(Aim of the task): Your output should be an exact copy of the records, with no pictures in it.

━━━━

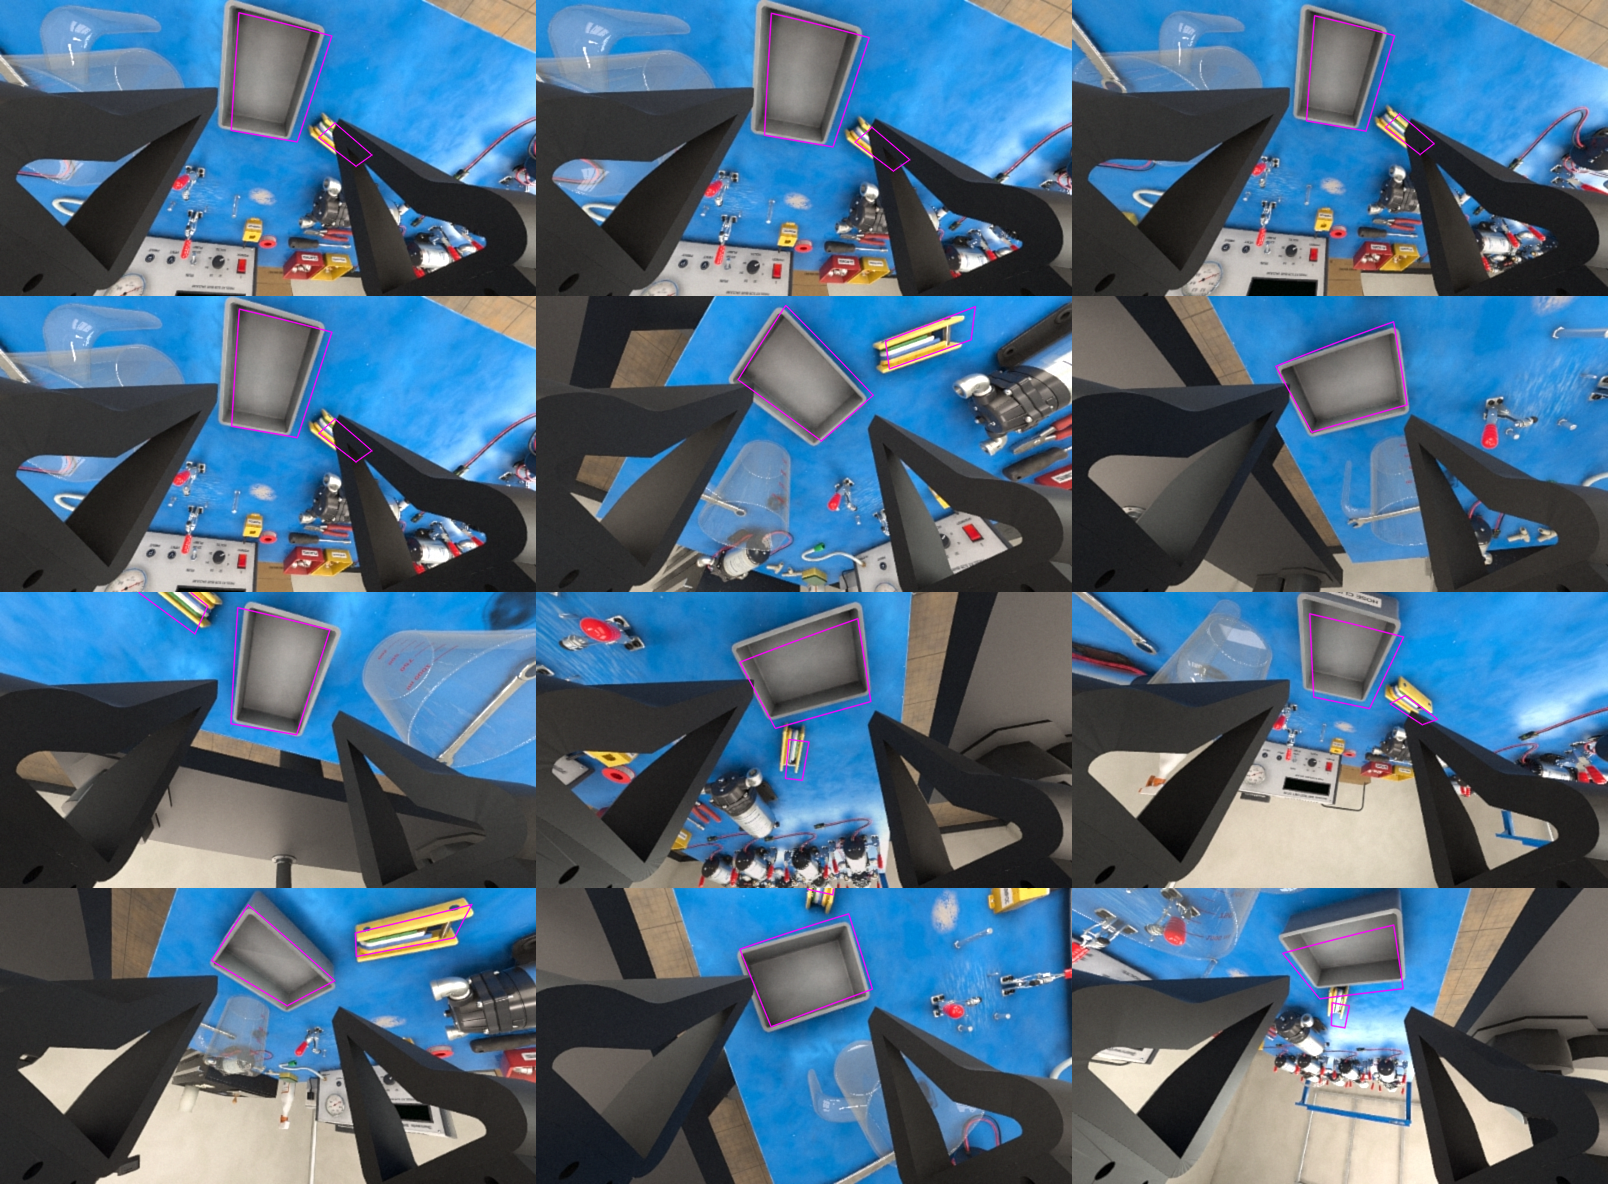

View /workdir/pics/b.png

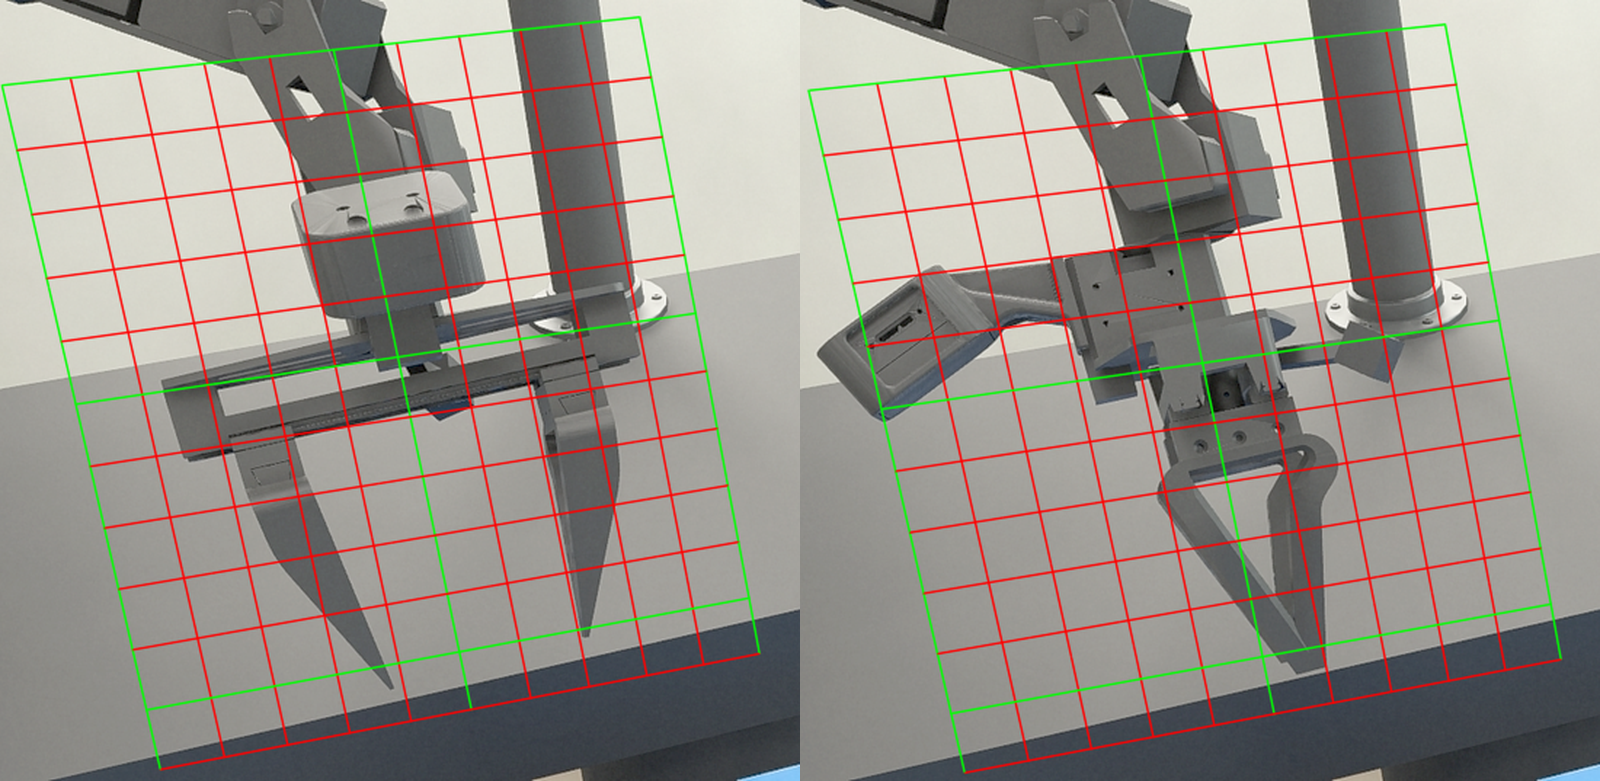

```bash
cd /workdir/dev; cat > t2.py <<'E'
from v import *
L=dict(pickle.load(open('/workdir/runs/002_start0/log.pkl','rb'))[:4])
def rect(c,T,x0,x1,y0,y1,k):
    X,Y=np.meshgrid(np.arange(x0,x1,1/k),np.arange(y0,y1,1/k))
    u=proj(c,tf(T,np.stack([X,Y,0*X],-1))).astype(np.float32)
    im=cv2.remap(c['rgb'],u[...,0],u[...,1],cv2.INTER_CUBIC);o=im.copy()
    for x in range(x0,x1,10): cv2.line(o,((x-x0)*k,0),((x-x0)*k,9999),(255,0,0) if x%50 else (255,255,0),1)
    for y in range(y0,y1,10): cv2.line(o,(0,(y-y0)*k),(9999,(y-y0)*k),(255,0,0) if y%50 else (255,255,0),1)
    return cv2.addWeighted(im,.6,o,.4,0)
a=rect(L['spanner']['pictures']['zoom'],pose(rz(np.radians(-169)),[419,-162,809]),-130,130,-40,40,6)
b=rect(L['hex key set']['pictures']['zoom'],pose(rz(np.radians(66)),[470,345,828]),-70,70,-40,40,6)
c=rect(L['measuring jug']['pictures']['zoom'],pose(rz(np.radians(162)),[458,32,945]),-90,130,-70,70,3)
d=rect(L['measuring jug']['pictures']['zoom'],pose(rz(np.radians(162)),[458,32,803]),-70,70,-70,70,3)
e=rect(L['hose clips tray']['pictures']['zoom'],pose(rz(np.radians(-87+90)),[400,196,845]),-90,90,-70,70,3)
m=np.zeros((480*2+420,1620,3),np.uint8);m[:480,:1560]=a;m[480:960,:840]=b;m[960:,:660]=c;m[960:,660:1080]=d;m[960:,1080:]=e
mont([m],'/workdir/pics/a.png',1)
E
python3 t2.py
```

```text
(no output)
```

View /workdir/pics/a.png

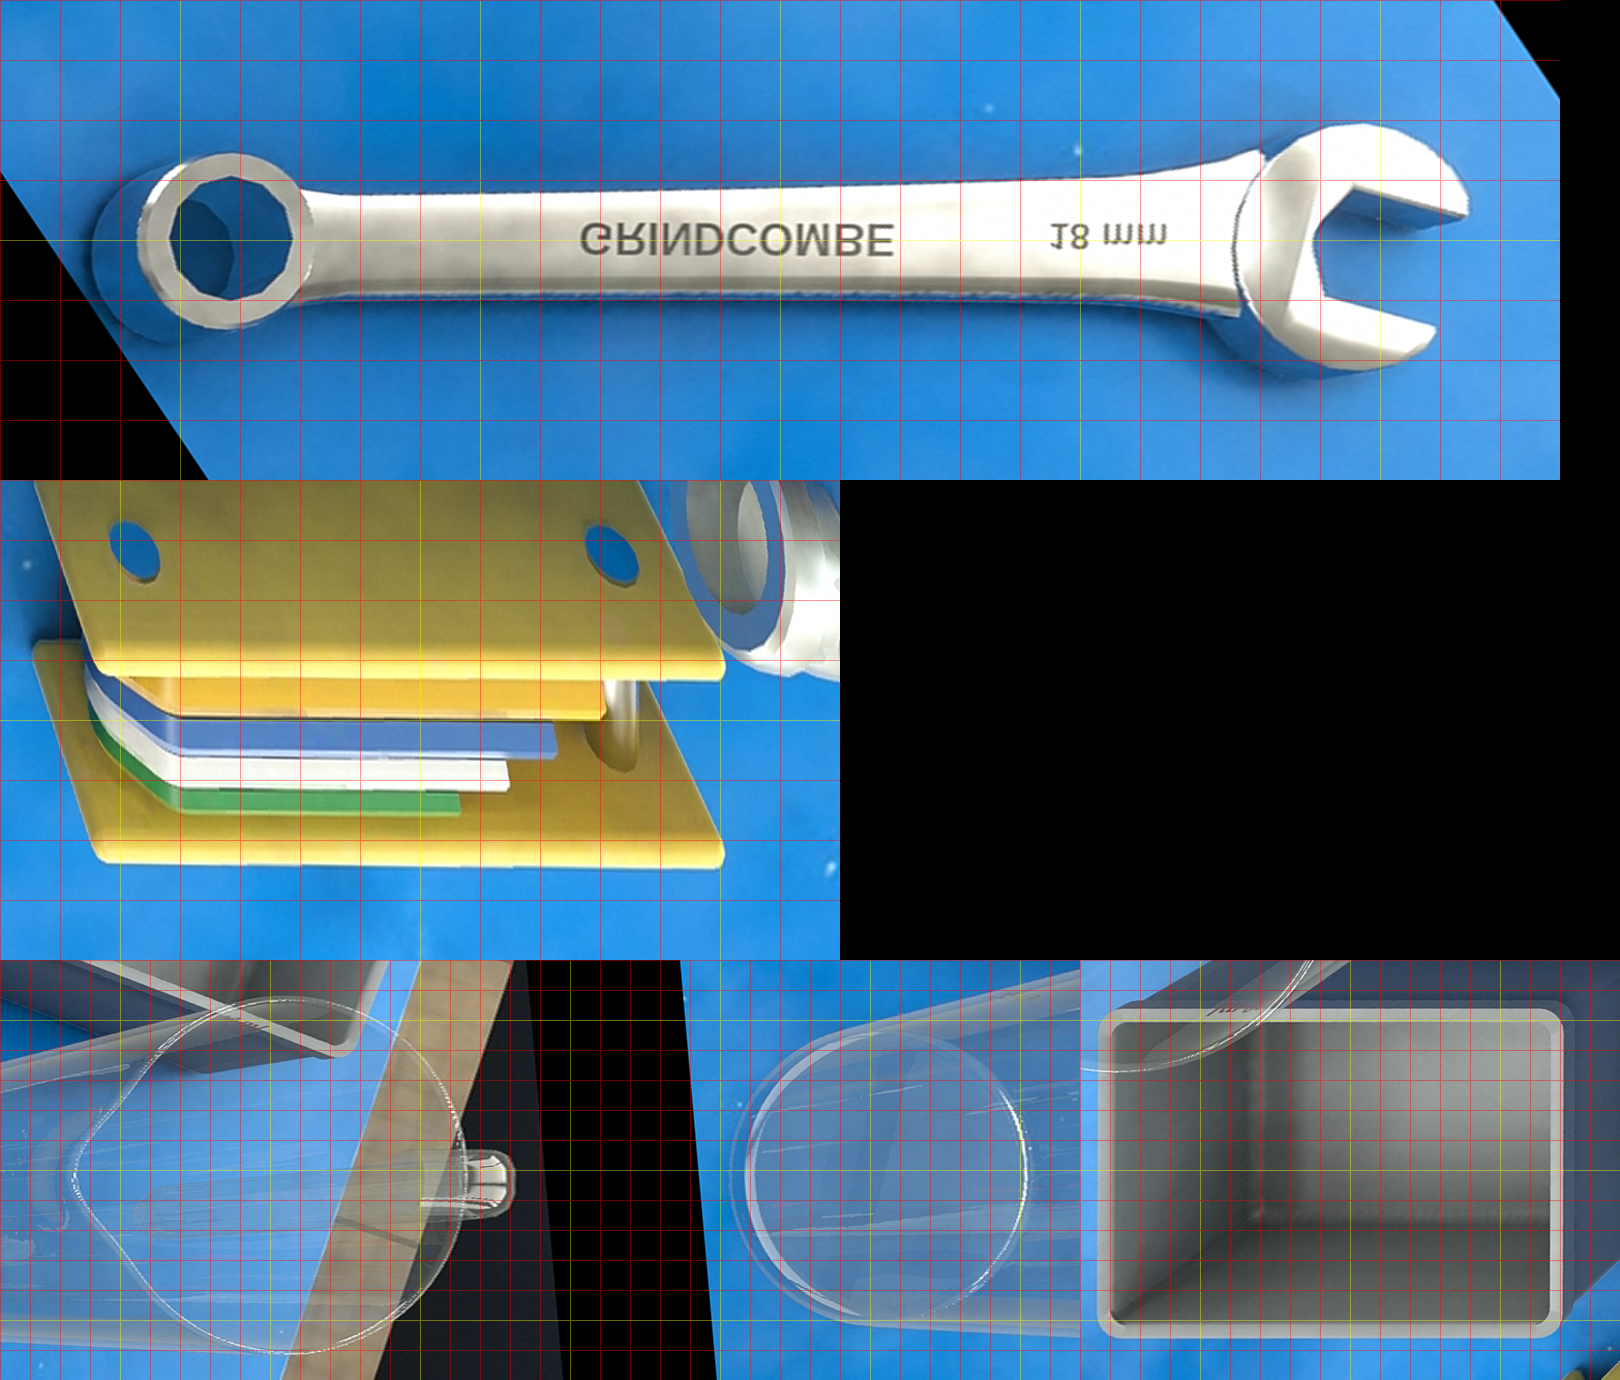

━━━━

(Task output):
View /workdir/pics/b.png


```bash
cd /workdir/dev; cat > t2.py <<'E'
from v import *
L=dict(pickle.load(open('/workdir/runs/002_start0/log.pkl','rb'))[:4])
def rect(c,T,x0,x1,y0,y1,k):
    X,Y=np.meshgrid(np.arange(x0,x1,1/k),np.arange(y0,y1,1/k))
    u=proj(c,tf(T,np.stack([X,Y,0*X],-1))).astype(np.float32)
    im=cv2.remap(c['rgb'],u[...,0],u[...,1],cv2.INTER_CUBIC);o=im.copy()
    for x in range(x0,x1,10): cv2.line(o,((x-x0)*k,0),((x-x0)*k,9999),(255,0,0) if x%50 else (255,255,0),1)
    for y in range(y0,y1,10): cv2.line(o,(0,(y-y0)*k),(9999,(y-y0)*k),(255,0,0) if y%50 else (255,255,0),1)
    return cv2.addWeighted(im,.6,o,.4,0)
a=rect(L['spanner']['pictures']['zoom'],pose(rz(np.radians(-169)),[419,-162,809]),-130,130,-40,40,6)
b=rect(L['hex key set']['pictures']['zoom'],pose(rz(np.radians(66)),[470,345,828]),-70,70,-40,40,6)
c=rect(L['measuring jug']['pictures']['zoom'],pose(rz(np.radians(162)),[458,32,945]),-90,130,-70,70,3)
d=rect(L['measuring jug']['pictures']['zoom'],pose(rz(np.radians(162)),[458,32,803]),-70,70,-70,70,3)
e=rect(L['hose clips tray']['pictures']['zoom'],pose(rz(np.radians(-87+90)),[400,196,845]),-90,90,-70,70,3)
m=np.zeros((480*2+420,1620,3),np.uint8);m[:480,:1560]=a;m[480:960,:840]=b;m[960:,:660]=c;m[960:,660:1080]=d;m[960:,1080:]=e
mont([m],'/workdir/pics/a.png',1)
E
python3 t2.py
```

```text
(no output)
```

View /workdir/pics/a.png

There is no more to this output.